Hommage à Hortense Archambault et Vincent Baudriller
Comment, à propos de ce spectacle, ne pas rendre, en même temps qu’au spectateur, un hommage à Hortense Archambault et Vincent Baudriller ? Avec cette commande à Jérôme Bel, et par leurs choix artistiques, ils ont déplacé les débats trop souvent faussés opposant, ces dernières années, théâtre de texte et théâtre de performance. Comme si la représentation n’était pas toujours et aussi une performance : une intervention active destinée à être vue et qui produit des effets spécifiques ? Archambault et Baudriller ont su, durant leur direction, être sensibles aux nouvelles orientations de la création du spectacle vivant ; le corps en action et le métissage des expressions ont trouvé leur place, parfois difficilement, dans le spectre qui aujourd’hui constitue le spectacle vivant. Il n’est d’ailleurs pas indifférent que lorsque les protagonistes de Cours d’honneur évoquent leurs émotions devant les grandes questions avec lesquelles s’affrontent la représentation, la mort, l’amour, la compassion, c’est le texte proféré qui porte et transmet l’émotion : Médée; Antigone, Le Soulier de satin… Ce sont également ces grands événements qu’ont été les performances de Pina Bauch ; Jan Fabre ; Roméo Castelluci qui ont été les médiations suscitant les pleurs à travers la thématique de la mort.
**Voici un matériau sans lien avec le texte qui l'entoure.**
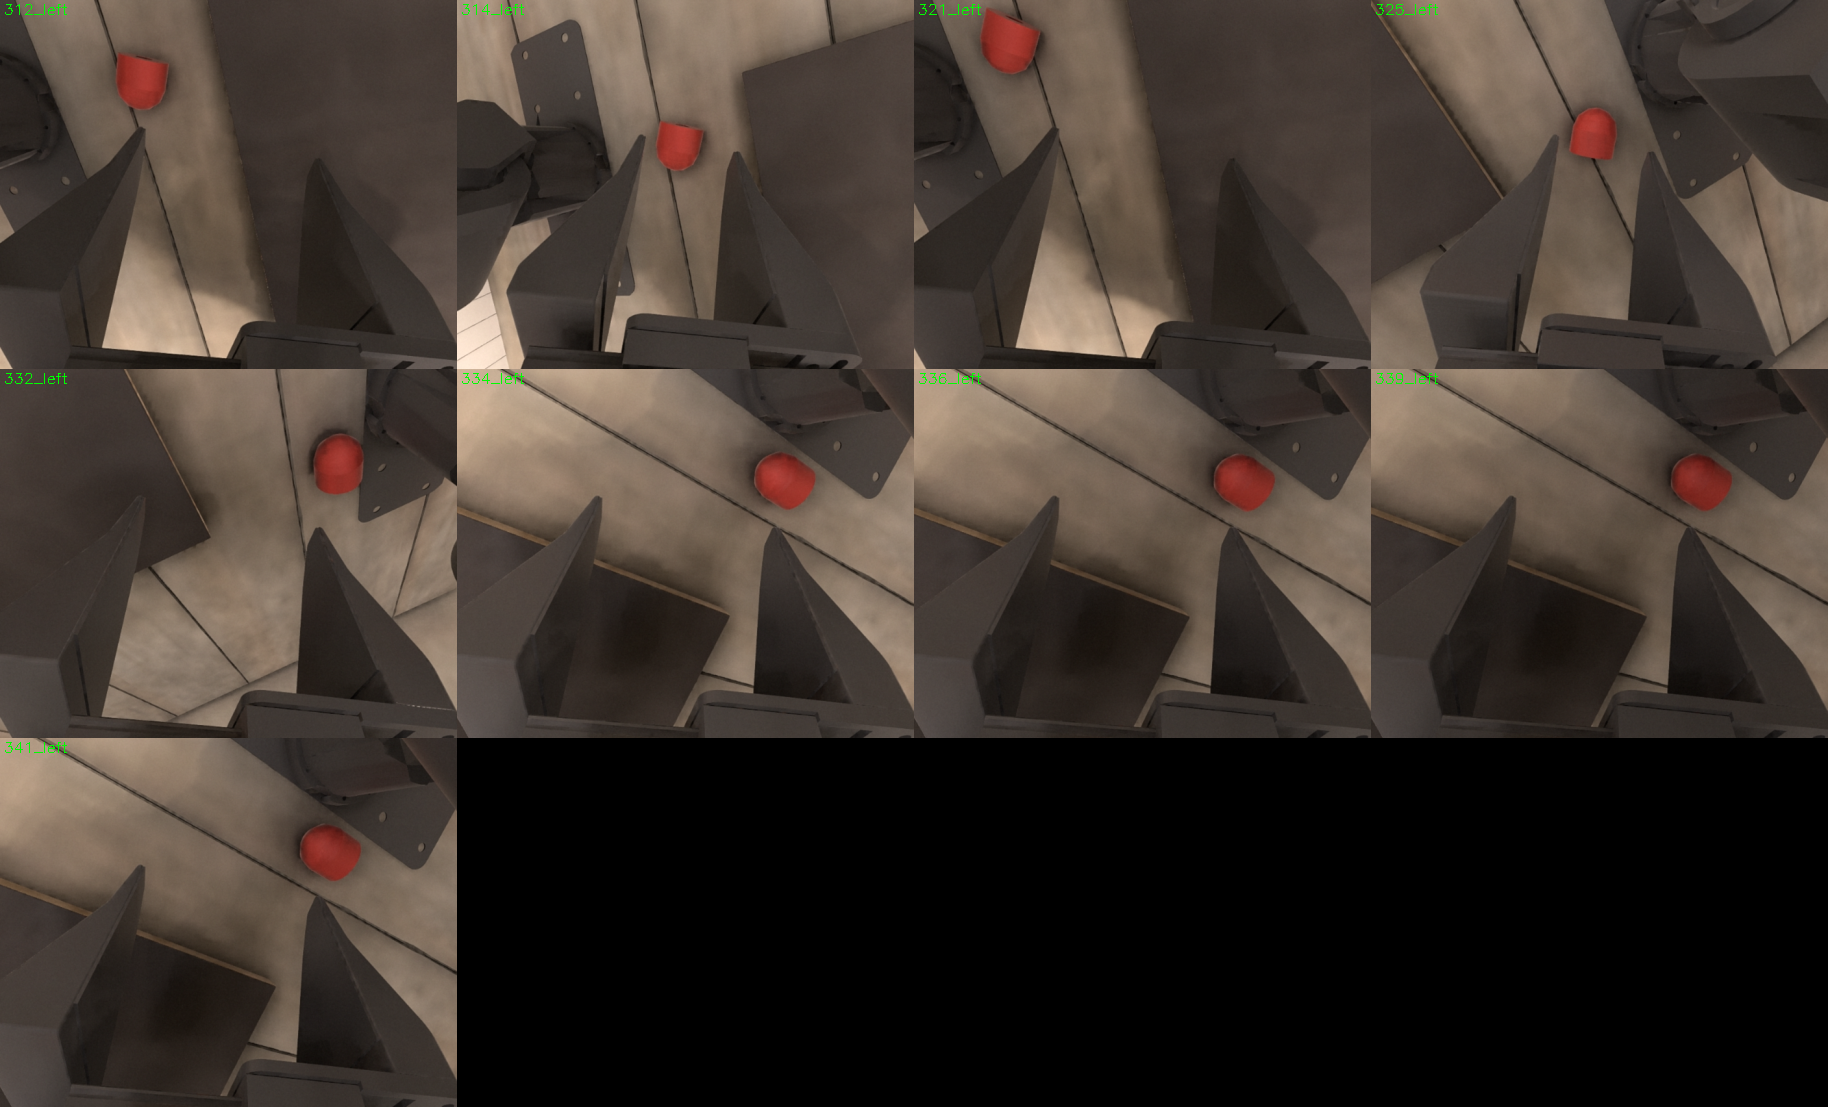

Dans l’opposition stérile, culture pour tous/culture pour chacun, Hortense et Vincent ont à leurs manières, et par leurs choix artistiques, refusé cette alternative en prenant tous les risques pour ne pas répondre à des supposés besoins ou attentes du public. Avec Cours d’honneur, ils ont assumé une responsabilité artistique qui prend sa part dans ce qui est devenu un enjeu fondamental de la création théâtrale : viser l’éducation artistique du spectatgeur par une ouverture vers la subjectivité de la réception et une expérience vécue du support (la scène) qui transmet l’expression. C’est en cela qu’ils sont les héritiers de Vilar.